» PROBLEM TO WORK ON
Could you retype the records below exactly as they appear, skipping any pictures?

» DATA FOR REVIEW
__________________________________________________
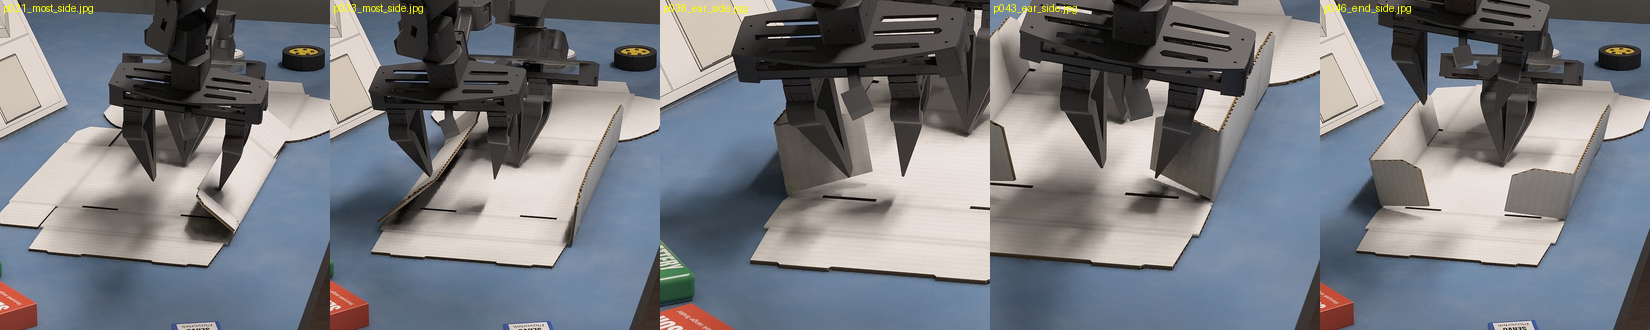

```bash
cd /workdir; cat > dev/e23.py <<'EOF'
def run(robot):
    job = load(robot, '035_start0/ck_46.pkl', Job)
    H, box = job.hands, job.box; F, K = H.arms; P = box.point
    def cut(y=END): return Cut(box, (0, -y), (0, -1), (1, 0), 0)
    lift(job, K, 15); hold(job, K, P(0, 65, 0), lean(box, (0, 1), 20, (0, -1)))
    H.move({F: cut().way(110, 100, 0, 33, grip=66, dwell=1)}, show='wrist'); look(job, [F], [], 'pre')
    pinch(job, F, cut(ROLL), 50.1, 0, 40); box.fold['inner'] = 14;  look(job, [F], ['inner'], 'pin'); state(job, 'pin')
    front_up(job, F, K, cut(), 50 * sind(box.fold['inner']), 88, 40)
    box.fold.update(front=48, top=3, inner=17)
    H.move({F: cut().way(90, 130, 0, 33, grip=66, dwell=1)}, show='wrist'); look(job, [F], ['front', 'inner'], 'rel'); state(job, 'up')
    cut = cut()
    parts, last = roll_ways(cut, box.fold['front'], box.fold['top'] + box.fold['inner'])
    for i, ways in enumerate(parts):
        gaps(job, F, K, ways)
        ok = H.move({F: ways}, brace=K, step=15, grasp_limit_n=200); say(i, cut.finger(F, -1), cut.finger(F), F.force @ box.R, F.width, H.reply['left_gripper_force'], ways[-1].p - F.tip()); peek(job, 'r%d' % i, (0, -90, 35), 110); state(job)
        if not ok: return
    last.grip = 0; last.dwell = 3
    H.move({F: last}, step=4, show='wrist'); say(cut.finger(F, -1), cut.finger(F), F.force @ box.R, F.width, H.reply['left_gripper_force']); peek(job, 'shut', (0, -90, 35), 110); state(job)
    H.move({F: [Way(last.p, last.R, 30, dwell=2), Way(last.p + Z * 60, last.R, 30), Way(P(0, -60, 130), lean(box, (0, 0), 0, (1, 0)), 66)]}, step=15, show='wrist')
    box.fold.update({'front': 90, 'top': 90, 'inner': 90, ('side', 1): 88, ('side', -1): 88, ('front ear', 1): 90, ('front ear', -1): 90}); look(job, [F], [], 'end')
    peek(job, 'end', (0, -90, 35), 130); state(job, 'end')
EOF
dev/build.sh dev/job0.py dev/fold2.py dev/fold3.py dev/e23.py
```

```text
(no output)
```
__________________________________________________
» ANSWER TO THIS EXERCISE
```bash
cd /workdir; cat > dev/e23.py <<'EOF'
def run(robot):
    job = load(robot, '035_start0/ck_46.pkl', Job)
    H, box = job.hands, job.box; F, K = H.arms; P = box.point
    def cut(y=END): return Cut(box, (0, -y), (0, -1), (1, 0), 0)
    lift(job, K, 15); hold(job, K, P(0, 65, 0), lean(box, (0, 1), 20, (0, -1)))
    H.move({F: cut().way(110, 100, 0, 33, grip=66, dwell=1)}, show='wrist'); look(job, [F], [], 'pre')
    pinch(job, F, cut(ROLL), 50.1, 0, 40); box.fold['inner'] = 14;  look(job, [F], ['inner'], 'pin'); state(job, 'pin')
    front_up(job, F, K, cut(), 50 * sind(box.fold['inner']), 88, 40)
    box.fold.update(front=48, top=3, inner=17)
    H.move({F: cut().way(90, 130, 0, 33, grip=66, dwell=1)}, show='wrist'); look(job, [F], ['front', 'inner'], 'rel'); state(job, 'up')
    cut = cut()
    parts, last = roll_ways(cut, box.fold['front'], box.fold['top'] + box.fold['inner'])
    for i, ways in enumerate(parts):
        gaps(job, F, K, ways)
        ok = H.move({F: ways}, brace=K, step=15, grasp_limit_n=200); say(i, cut.finger(F, -1), cut.finger(F), F.force @ box.R, F.width, H.reply['left_gripper_force'], ways[-1].p - F.tip()); peek(job, 'r%d' % i, (0, -90, 35), 110); state(job)
        if not ok: return
    last.grip = 0; last.dwell = 3
    H.move({F: last}, step=4, show='wrist'); say(cut.finger(F, -1), cut.finger(F), F.force @ box.R, F.width, H.reply['left_gripper_force']); peek(job, 'shut', (0, -90, 35), 110); state(job)
    H.move({F: [Way(last.p, last.R, 30, dwell=2), Way(last.p + Z * 60, last.R, 30), Way(P(0, -60, 130), lean(box, (0, 0), 0, (1, 0)), 66)]}, step=15, show='wrist')
    box.fold.update({'front': 90, 'top': 90, 'inner': 90, ('side', 1): 88, ('side', -1): 88, ('front ear', 1): 90, ('front ear', -1): 90}); look(job, [F], [], 'end')
    peek(job, 'end', (0, -90, 35), 130); state(job, 'end')
EOF
dev/build.sh dev/job0.py dev/fold2.py dev/fold3.py dev/e23.py
```

```text
(no output)
```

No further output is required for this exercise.